UW study aims to quantify impacts of heat waves, poor air quality

Last updated on Aug 03, 23

Posted on Aug 03, 23

3 min read

People know intrinsically that bad air quality, heat and cardiorespiratory issues don’t mix. Mohammed Dardir, a postdoctoral fellow in the School of Environment, Enterprise and Development at the University of Waterloo, has the numbers to back that up.

Dardir and his team looked at the correlation between heat events and health impacts on vulnerable populations on a day-by-day basis in the communities of Mississauga and Brampton between 2003 and 2017.

The researchers studied the impact of heat waves, defined by Health Canada for southern Ontario as when daytime temperature exceeds 31 degrees Celsius, and nighttime minimum temperature is greater than 20 degrees Celsius for two days in a row. Another definition says that a heat wave occurs when the humidex, which measures the combined impact of humidity and temperature, is above 40 degrees Celsius for two days in a row. The temperature data was examined in conjunction with ozone levels and levels of fine particulate matter in the air, the two main factors that influence air quality.

Along with heat and air quality, the researchers also compared the number of trips to the emergency department for the total population, the population with cardiorespiratory issues, the elderly population and the population of elders with cardiorespiratory issues.

Dardir says the point of the study was to understand how temperature and air quality impact these populations on a specific municipal level.

“Why do we do it on that scale? Because we promote actually the main aim – the research is not only for this publication, it’s an ongoing research about promoting policies for mitigation and air pollutant mitigation strategies to promote it to the municipality, to promote mitigation strategies for the community,” he explained.

Dardir says that the method his team used for Brampton and Mississauga can be repeated for any municipality wherever the information is available, and could even be used on other datasets to understand, say, the impact of heat and air quality on worker productivity.

He notes that his team worked with the Greenbelt Foundation on the project. The foundation’s staff, along with Dardir, are working on a heat modeling report which will speak on why it’s important to better understand the relationship between heat events and health, as well as what can be done to help people’s chances of survival and good health.
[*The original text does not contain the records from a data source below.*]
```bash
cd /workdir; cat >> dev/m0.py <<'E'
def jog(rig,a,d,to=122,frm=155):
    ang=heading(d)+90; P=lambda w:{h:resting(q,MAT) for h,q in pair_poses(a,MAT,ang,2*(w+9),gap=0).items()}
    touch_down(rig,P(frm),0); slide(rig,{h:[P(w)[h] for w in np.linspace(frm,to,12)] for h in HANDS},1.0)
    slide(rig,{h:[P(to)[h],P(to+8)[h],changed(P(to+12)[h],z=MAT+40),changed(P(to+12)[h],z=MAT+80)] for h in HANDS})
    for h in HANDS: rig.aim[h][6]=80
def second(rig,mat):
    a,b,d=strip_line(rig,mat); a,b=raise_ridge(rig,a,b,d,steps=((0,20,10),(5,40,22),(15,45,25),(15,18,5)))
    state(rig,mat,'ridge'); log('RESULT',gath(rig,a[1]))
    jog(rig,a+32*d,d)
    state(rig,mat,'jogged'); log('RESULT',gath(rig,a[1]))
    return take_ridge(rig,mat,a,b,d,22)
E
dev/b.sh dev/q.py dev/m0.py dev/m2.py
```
Previous research from the Greenbelt Foundation found that a focus on increasing and preserving an urban area’s tree canopy has immediate effects on temperature. In the foundation’s report on cooling corridors, researchers found that the Greenbelt’s urban river valleys are cooler than the surrounding urban landscape, and that increasing the tree canopy by 50 per cent decreased the average temperature up to 1.3 degrees Celsius. Increasing the tree canopy by 80 per cent decreased the daily average temperatures by two degrees Celsius.

“The cooling benefits of urban and near-urban greenspace will be critical during the summer months. For residents of Ontario without air conditioning and for whom a visit to a nearby mall or community centre to cool down is out of the question, time spent in greenspace may be the best means for staying active and cool,” said the report.

Dardir hopes the research and methodology will be used by municipalities to make decisions about mitigation of heat impacts on vulnerable populations, with interventions like planting shade trees, investing in emergency warning programs, planning to have more staff available for ambulances or to support hospitals and long-term care homes.

“Heat waves cause more deaths in Canada than any other climate hazard,” he said in a release from the University of Waterloo. “We are getting better at being proactive and planning for climate emergencies, but we still aren’t responding to temperatures in the same way we respond to big weather events, such as floods and fires.”

Climate change models predict that heat waves will become more frequent and intense, said Dardir. So, he feels the public must take the issue seriously.

“This research is not only for having this correlation, full stop. No, we need to build on, to act. We need to do something. The community, I believe, needs to take urgent steps regarding protection against extreme heat.”